Bart dropped his head in his hands. Kill a whole shipload of Lhari—innocent traders? Bald, funny old Rugel, stern Vorongil, Ringg—

“I don’t know what to do!” It was a cry of despair. Bart looked helplessly around at the men.

Montano said, almost tenderly, “You couldn’t side with the Lhari against men, could you? Could a son of Rupert Steele do that?”

Bart shut his eyes, and something seemed to snap within him. His father had died for this. He might not understand Montano’s reasons, but he had to believe that Montano had them.

“All right,” he said, thickly, “you can count on me.”

When he left Montano’s house, he had the details of the plan, had memorized the location of the device he was to sabotage, and accepted, from Montano, a pair of dark contact lenses. “The light’s hellish out there,” Montano warned. “I know you’re half Mentorian, but they don’t even take their Mentorians out there. They’re proud of saying no human foot has ever touched Lharillis.”

When he got back to the Lhari spaceport, Ringg hailed him. “Where have you been? I hunted the whole port for you! I wouldn’t join the party till you came. What’s a pal for?”

Bart brushed by him without speaking, disregarding Ringg’s surprised stare, and went up the ramp. He reached his own cabin and threw himself down in his bunk, torn in two.

Ringg was his friend! Ringg liked him! And if he did what Montano wanted, Ringg would die.

Ringg had followed him, and was standing in the cabin door, watching him in surprise. “Bartol, is something the matter? Is there anything I can do? Have you had more bad news?”
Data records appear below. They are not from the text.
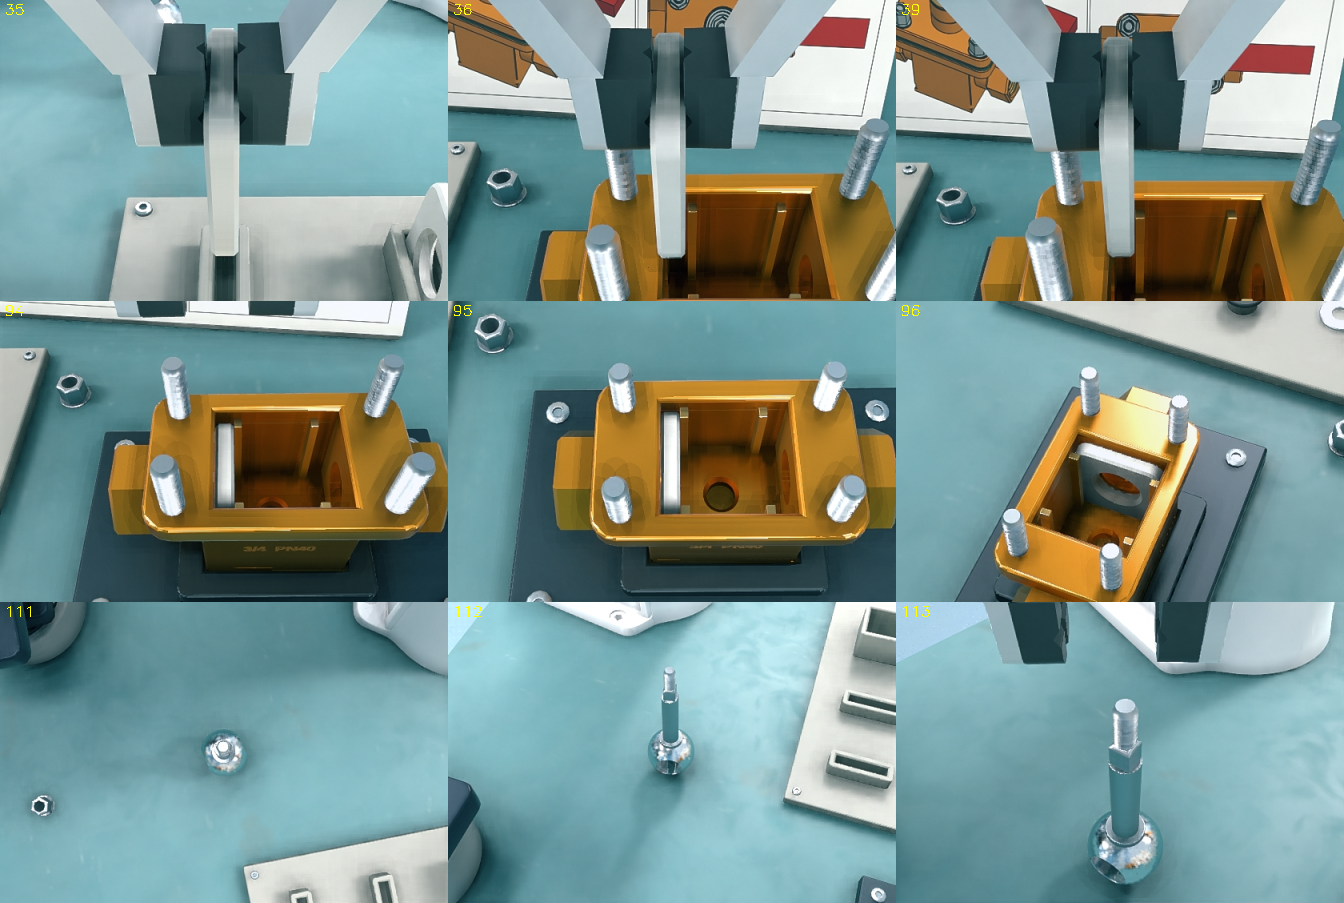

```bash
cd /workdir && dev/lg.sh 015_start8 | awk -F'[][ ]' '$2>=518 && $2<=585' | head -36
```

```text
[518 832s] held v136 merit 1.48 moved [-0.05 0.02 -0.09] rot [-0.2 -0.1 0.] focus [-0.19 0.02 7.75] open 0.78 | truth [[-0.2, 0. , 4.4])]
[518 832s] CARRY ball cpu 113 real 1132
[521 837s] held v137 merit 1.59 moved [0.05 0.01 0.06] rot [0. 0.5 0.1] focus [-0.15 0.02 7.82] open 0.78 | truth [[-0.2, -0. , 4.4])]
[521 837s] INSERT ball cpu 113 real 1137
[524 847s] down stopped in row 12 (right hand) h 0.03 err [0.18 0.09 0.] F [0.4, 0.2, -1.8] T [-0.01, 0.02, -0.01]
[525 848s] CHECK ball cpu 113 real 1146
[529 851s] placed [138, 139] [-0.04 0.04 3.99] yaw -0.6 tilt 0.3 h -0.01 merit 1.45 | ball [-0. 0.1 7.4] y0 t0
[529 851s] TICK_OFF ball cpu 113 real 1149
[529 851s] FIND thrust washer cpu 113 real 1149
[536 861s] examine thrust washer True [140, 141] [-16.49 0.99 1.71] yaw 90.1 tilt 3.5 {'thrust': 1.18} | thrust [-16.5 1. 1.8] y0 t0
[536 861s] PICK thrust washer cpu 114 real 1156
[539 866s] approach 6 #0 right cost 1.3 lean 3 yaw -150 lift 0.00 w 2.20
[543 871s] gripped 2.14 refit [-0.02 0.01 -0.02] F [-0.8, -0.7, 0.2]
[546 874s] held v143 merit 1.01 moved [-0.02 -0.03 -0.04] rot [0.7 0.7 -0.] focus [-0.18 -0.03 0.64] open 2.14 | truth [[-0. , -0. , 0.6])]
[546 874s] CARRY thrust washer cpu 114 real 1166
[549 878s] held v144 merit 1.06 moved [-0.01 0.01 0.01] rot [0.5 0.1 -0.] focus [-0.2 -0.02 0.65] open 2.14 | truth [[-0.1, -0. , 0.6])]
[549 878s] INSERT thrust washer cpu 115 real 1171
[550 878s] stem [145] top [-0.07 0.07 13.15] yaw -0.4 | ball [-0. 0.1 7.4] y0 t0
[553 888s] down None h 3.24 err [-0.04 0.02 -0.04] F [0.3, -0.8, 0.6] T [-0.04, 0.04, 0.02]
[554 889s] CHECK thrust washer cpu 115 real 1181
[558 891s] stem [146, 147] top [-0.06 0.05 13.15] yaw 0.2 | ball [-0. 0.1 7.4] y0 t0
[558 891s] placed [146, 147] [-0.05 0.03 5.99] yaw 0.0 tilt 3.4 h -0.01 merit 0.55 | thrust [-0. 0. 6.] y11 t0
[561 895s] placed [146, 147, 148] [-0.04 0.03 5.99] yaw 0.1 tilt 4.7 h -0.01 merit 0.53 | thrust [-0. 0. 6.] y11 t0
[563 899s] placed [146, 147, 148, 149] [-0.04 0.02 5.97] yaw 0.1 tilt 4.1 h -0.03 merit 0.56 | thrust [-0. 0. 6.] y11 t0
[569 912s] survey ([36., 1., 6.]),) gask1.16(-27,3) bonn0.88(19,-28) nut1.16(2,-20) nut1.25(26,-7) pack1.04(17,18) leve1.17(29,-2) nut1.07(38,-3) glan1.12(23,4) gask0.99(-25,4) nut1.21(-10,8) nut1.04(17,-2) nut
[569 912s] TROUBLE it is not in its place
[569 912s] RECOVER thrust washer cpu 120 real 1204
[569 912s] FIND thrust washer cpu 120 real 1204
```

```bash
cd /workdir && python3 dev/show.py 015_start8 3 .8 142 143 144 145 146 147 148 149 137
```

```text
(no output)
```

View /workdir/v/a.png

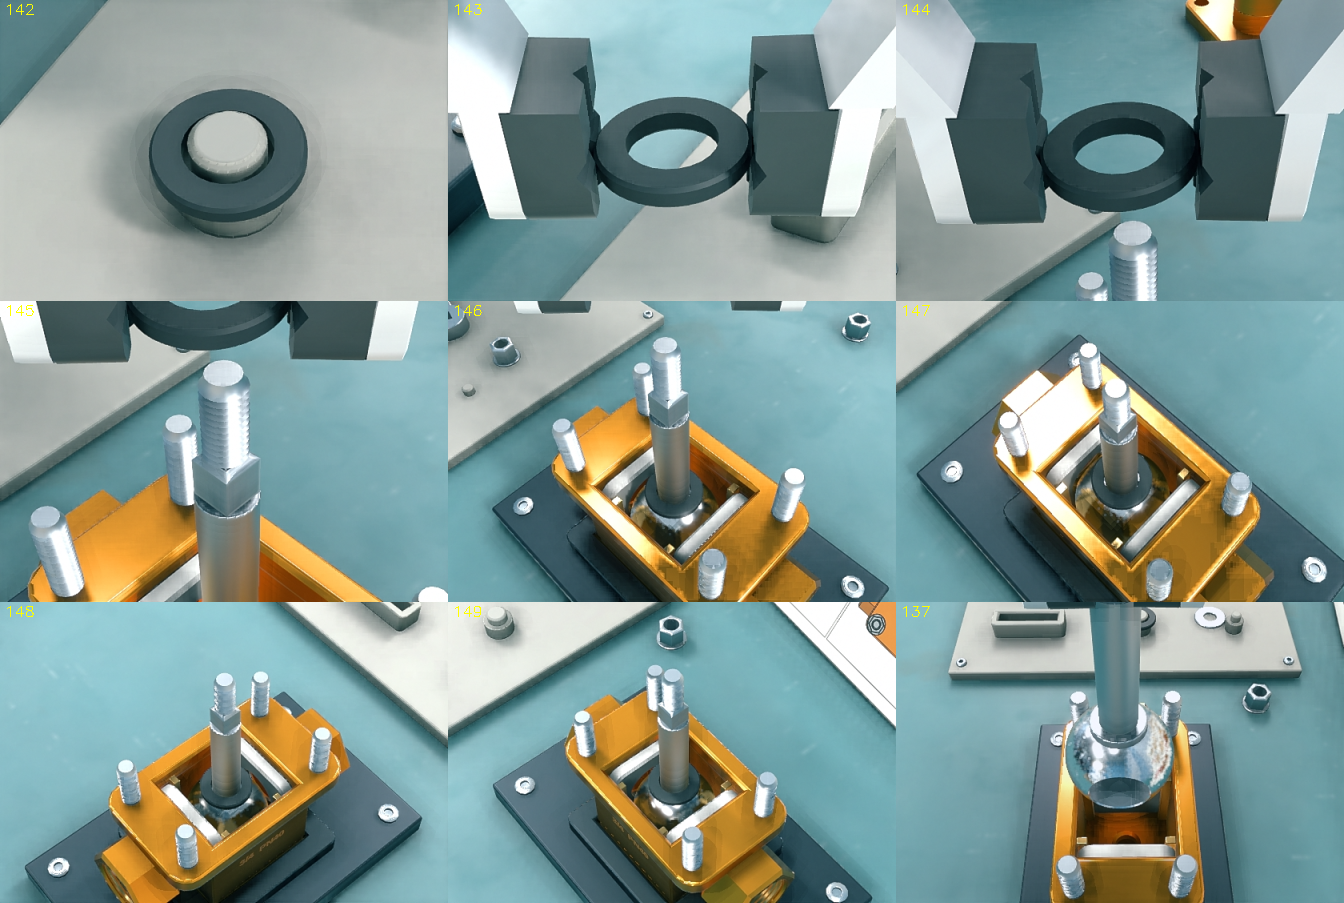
Bart’s torn nerves snapped. He raised his head and yelled at Ringg, “Yes, there is something! You can quit following me around and just let me alone for a change!”

Ringg took a step backward. Then he said, very softly, “Suit yourself, Bartol. Sorry.” And noiselessly, his white crest held high, he glided away.

Bart’s resolve hardened. Loneliness had done odd things to him—thinking of Ringg, a Lhari, one of the freaks who had killed his father, as a friend! If they knew who he was, they would turn on him, hunt him down as they’d hunted Briscoe, as they’d hunted his father, as they’d hounded him from Earth to Procyon. He put his scruples aside. He’d made up his mind.

They could all die. What did he care? He was human and he was going to be loyal to his own kind.